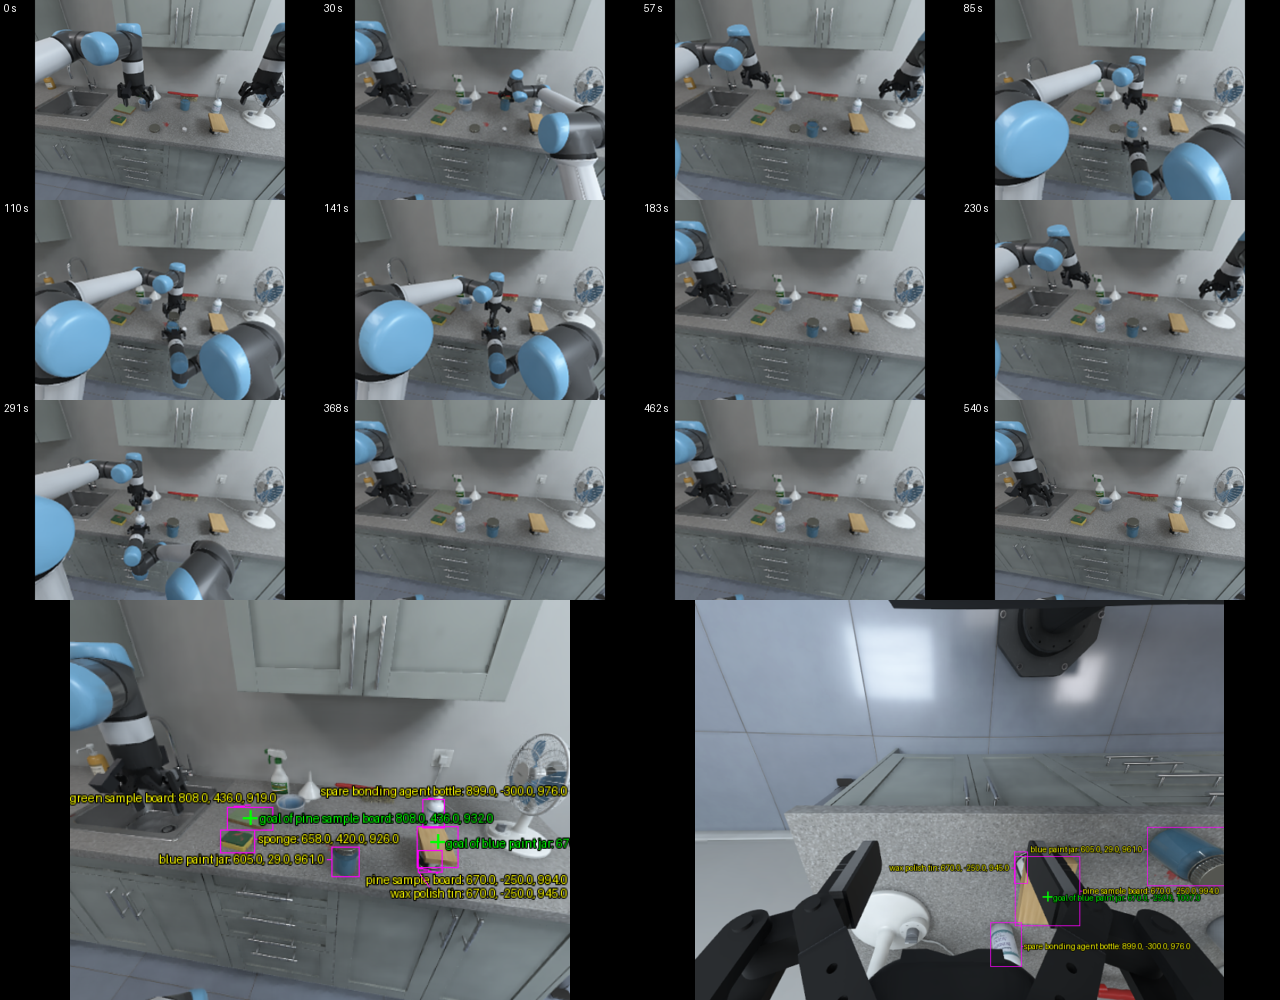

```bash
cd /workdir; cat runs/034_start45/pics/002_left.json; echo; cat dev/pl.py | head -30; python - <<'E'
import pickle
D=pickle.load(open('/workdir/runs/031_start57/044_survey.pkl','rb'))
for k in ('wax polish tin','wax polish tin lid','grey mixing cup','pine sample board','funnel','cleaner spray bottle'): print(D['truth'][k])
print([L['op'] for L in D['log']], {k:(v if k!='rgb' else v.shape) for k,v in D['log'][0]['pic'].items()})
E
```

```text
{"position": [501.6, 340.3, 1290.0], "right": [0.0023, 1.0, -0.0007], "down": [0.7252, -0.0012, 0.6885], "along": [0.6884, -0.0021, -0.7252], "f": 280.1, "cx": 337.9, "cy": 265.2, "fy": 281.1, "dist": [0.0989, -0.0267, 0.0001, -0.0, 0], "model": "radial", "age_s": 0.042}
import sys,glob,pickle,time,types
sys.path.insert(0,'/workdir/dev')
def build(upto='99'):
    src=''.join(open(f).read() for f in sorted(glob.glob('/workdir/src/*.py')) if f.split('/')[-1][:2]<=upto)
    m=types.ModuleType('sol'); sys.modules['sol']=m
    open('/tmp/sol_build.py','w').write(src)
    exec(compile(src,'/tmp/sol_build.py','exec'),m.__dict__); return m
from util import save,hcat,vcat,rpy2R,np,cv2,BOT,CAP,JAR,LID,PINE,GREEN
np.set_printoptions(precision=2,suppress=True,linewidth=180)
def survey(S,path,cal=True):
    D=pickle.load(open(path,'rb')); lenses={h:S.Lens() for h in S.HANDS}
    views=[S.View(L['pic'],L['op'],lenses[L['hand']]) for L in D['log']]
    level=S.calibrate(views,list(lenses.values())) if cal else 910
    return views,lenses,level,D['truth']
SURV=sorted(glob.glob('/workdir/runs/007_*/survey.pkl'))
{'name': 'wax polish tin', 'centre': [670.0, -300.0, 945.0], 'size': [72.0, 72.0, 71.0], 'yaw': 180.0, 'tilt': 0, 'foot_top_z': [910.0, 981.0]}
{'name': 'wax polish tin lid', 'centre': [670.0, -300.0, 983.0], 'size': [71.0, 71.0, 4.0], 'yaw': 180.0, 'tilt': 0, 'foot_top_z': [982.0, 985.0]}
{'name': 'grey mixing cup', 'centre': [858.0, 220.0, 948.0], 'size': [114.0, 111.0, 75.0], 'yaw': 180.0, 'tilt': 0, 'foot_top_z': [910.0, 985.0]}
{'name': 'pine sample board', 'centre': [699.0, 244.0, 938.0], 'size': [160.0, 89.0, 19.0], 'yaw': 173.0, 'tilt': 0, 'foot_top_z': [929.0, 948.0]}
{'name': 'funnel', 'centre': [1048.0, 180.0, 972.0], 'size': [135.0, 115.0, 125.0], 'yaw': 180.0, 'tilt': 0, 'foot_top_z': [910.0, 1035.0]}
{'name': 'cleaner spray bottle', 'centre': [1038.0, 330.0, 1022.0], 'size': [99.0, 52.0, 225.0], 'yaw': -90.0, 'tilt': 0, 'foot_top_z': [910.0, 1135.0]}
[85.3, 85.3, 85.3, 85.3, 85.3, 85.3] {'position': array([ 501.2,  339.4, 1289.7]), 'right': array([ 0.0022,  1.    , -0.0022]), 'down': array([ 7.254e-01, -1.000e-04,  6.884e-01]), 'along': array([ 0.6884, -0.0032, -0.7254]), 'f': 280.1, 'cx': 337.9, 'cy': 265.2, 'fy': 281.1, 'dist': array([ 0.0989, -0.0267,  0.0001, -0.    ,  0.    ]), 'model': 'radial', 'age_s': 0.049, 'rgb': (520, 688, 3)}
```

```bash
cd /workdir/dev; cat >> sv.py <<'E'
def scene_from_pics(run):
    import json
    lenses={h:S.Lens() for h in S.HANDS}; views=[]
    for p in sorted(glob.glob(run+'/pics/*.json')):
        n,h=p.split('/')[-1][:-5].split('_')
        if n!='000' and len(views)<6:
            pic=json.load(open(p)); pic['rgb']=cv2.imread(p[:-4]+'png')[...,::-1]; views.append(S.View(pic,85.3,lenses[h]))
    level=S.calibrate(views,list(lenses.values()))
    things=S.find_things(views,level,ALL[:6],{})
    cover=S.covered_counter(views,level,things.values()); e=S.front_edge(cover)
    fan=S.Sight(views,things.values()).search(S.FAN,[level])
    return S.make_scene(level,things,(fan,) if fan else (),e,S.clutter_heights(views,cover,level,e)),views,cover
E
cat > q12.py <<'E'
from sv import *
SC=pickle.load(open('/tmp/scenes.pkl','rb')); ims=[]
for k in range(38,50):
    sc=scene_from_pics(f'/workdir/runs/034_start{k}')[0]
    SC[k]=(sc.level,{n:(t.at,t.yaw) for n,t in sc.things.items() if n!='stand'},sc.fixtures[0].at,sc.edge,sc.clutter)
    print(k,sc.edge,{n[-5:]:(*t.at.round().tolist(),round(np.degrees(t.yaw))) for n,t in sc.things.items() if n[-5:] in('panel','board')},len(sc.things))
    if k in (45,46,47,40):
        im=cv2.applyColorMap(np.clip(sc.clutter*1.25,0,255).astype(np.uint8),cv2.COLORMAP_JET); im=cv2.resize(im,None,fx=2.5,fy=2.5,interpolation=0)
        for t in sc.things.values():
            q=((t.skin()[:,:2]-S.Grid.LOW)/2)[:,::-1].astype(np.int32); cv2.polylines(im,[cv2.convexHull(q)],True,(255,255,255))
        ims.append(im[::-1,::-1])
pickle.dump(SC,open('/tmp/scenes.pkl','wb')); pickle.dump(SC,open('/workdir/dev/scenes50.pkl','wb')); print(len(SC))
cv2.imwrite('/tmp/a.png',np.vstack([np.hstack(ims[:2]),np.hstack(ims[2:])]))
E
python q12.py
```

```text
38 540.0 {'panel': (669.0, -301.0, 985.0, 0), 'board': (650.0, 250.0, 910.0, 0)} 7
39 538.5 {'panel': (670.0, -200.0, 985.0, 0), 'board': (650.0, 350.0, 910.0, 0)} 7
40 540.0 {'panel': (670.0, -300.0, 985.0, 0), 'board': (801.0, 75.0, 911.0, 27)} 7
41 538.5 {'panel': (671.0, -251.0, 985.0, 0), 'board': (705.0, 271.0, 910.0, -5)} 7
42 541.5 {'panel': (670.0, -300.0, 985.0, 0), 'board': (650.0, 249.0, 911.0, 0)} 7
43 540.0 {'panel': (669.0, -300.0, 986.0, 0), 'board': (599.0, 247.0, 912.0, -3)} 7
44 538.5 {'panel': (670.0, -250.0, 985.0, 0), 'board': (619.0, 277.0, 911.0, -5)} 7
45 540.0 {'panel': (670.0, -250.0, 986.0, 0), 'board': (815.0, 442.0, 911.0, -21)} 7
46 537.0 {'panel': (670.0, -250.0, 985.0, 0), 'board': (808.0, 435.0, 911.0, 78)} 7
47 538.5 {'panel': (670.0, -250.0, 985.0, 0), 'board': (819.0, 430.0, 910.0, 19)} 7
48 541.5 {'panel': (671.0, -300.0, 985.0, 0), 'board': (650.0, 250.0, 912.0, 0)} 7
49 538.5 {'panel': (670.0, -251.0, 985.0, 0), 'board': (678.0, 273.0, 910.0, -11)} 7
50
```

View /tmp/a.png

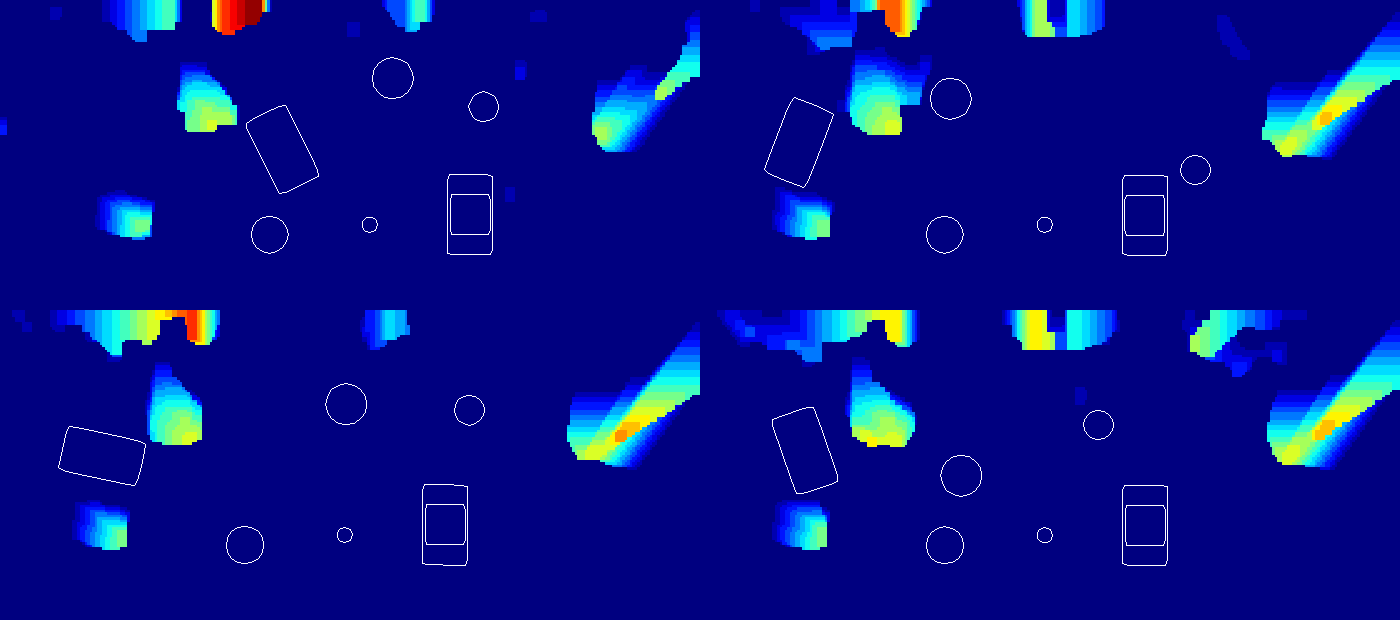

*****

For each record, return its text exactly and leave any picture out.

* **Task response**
```bash
cd /workdir; cat runs/034_start45/pics/002_left.json; echo; cat dev/pl.py | head -30; python - <<'E'
import pickle
D=pickle.load(open('/workdir/runs/031_start57/044_survey.pkl','rb'))
for k in ('wax polish tin','wax polish tin lid','grey mixing cup','pine sample board','funnel','cleaner spray bottle'): print(D['truth'][k])
print([L['op'] for L in D['log']], {k:(v if k!='rgb' else v.shape) for k,v in D['log'][0]['pic'].items()})
E
```

```text
{"position": [501.6, 340.3, 1290.0], "right": [0.0023, 1.0, -0.0007], "down": [0.7252, -0.0012, 0.6885], "along": [0.6884, -0.0021, -0.7252], "f": 280.1, "cx": 337.9, "cy": 265.2, "fy": 281.1, "dist": [0.0989, -0.0267, 0.0001, -0.0, 0], "model": "radial", "age_s": 0.042}
import sys,glob,pickle,time,types
sys.path.insert(0,'/workdir/dev')
def build(upto='99'):
    src=''.join(open(f).read() for f in sorted(glob.glob('/workdir/src/*.py')) if f.split('/')[-1][:2]<=upto)
    m=types.ModuleType('sol'); sys.modules['sol']=m
    open('/tmp/sol_build.py','w').write(src)
    exec(compile(src,'/tmp/sol_build.py','exec'),m.__dict__); return m
from util import save,hcat,vcat,rpy2R,np,cv2,BOT,CAP,JAR,LID,PINE,GREEN
np.set_printoptions(precision=2,suppress=True,linewidth=180)
def survey(S,path,cal=True):
    D=pickle.load(open(path,'rb')); lenses={h:S.Lens() for h in S.HANDS}
    views=[S.View(L['pic'],L['op'],lenses[L['hand']]) for L in D['log']]
    level=S.calibrate(views,list(lenses.values())) if cal else 910
    return views,lenses,level,D['truth']
SURV=sorted(glob.glob('/workdir/runs/007_*/survey.pkl'))
{'name': 'wax polish tin', 'centre': [670.0, -300.0, 945.0], 'size': [72.0, 72.0, 71.0], 'yaw': 180.0, 'tilt': 0, 'foot_top_z': [910.0, 981.0]}
{'name': 'wax polish tin lid', 'centre': [670.0, -300.0, 983.0], 'size': [71.0, 71.0, 4.0], 'yaw': 180.0, 'tilt': 0, 'foot_top_z': [982.0, 985.0]}
{'name': 'grey mixing cup', 'centre': [858.0, 220.0, 948.0], 'size': [114.0, 111.0, 75.0], 'yaw': 180.0, 'tilt': 0, 'foot_top_z': [910.0, 985.0]}
{'name': 'pine sample board', 'centre': [699.0, 244.0, 938.0], 'size': [160.0, 89.0, 19.0], 'yaw': 173.0, 'tilt': 0, 'foot_top_z': [929.0, 948.0]}
{'name': 'funnel', 'centre': [1048.0, 180.0, 972.0], 'size': [135.0, 115.0, 125.0], 'yaw': 180.0, 'tilt': 0, 'foot_top_z': [910.0, 1035.0]}
{'name': 'cleaner spray bottle', 'centre': [1038.0, 330.0, 1022.0], 'size': [99.0, 52.0, 225.0], 'yaw': -90.0, 'tilt': 0, 'foot_top_z': [910.0, 1135.0]}
[85.3, 85.3, 85.3, 85.3, 85.3, 85.3] {'position': array([ 501.2,  339.4, 1289.7]), 'right': array([ 0.0022,  1.    , -0.0022]), 'down': array([ 7.254e-01, -1.000e-04,  6.884e-01]), 'along': array([ 0.6884, -0.0032, -0.7254]), 'f': 280.1, 'cx': 337.9, 'cy': 265.2, 'fy': 281.1, 'dist': array([ 0.0989, -0.0267,  0.0001, -0.    ,  0.    ]), 'model': 'radial', 'age_s': 0.049, 'rgb': (520, 688, 3)}
```

```bash
cd /workdir/dev; cat >> sv.py <<'E'
def scene_from_pics(run):
    import json
    lenses={h:S.Lens() for h in S.HANDS}; views=[]
    for p in sorted(glob.glob(run+'/pics/*.json')):
        n,h=p.split('/')[-1][:-5].split('_')
        if n!='000' and len(views)<6:
            pic=json.load(open(p)); pic['rgb']=cv2.imread(p[:-4]+'png')[...,::-1]; views.append(S.View(pic,85.3,lenses[h]))
    level=S.calibrate(views,list(lenses.values()))
    things=S.find_things(views,level,ALL[:6],{})
    cover=S.covered_counter(views,level,things.values()); e=S.front_edge(cover)
    fan=S.Sight(views,things.values()).search(S.FAN,[level])
    return S.make_scene(level,things,(fan,) if fan else (),e,S.clutter_heights(views,cover,level,e)),views,cover
E
cat > q12.py <<'E'
from sv import *
SC=pickle.load(open('/tmp/scenes.pkl','rb')); ims=[]
for k in range(38,50):
    sc=scene_from_pics(f'/workdir/runs/034_start{k}')[0]
    SC[k]=(sc.level,{n:(t.at,t.yaw) for n,t in sc.things.items() if n!='stand'},sc.fixtures[0].at,sc.edge,sc.clutter)
    print(k,sc.edge,{n[-5:]:(*t.at.round().tolist(),round(np.degrees(t.yaw))) for n,t in sc.things.items() if n[-5:] in('panel','board')},len(sc.things))
    if k in (45,46,47,40):
        im=cv2.applyColorMap(np.clip(sc.clutter*1.25,0,255).astype(np.uint8),cv2.COLORMAP_JET); im=cv2.resize(im,None,fx=2.5,fy=2.5,interpolation=0)
        for t in sc.things.values():
            q=((t.skin()[:,:2]-S.Grid.LOW)/2)[:,::-1].astype(np.int32); cv2.polylines(im,[cv2.convexHull(q)],True,(255,255,255))
        ims.append(im[::-1,::-1])
pickle.dump(SC,open('/tmp/scenes.pkl','wb')); pickle.dump(SC,open('/workdir/dev/scenes50.pkl','wb')); print(len(SC))
cv2.imwrite('/tmp/a.png',np.vstack([np.hstack(ims[:2]),np.hstack(ims[2:])]))
E
python q12.py
```

```text
38 540.0 {'panel': (669.0, -301.0, 985.0, 0), 'board': (650.0, 250.0, 910.0, 0)} 7
39 538.5 {'panel': (670.0, -200.0, 985.0, 0), 'board': (650.0, 350.0, 910.0, 0)} 7
40 540.0 {'panel': (670.0, -300.0, 985.0, 0), 'board': (801.0, 75.0, 911.0, 27)} 7
41 538.5 {'panel': (671.0, -251.0, 985.0, 0), 'board': (705.0, 271.0, 910.0, -5)} 7
42 541.5 {'panel': (670.0, -300.0, 985.0, 0), 'board': (650.0, 249.0, 911.0, 0)} 7
43 540.0 {'panel': (669.0, -300.0, 986.0, 0), 'board': (599.0, 247.0, 912.0, -3)} 7
44 538.5 {'panel': (670.0, -250.0, 985.0, 0), 'board': (619.0, 277.0, 911.0, -5)} 7
45 540.0 {'panel': (670.0, -250.0, 986.0, 0), 'board': (815.0, 442.0, 911.0, -21)} 7
46 537.0 {'panel': (670.0, -250.0, 985.0, 0), 'board': (808.0, 435.0, 911.0, 78)} 7
47 538.5 {'panel': (670.0, -250.0, 985.0, 0), 'board': (819.0, 430.0, 910.0, 19)} 7
48 541.5 {'panel': (671.0, -300.0, 985.0, 0), 'board': (650.0, 250.0, 912.0, 0)} 7
49 538.5 {'panel': (670.0, -251.0, 985.0, 0), 'board': (678.0, 273.0, 910.0, -11)} 7
50
```

View /tmp/a.png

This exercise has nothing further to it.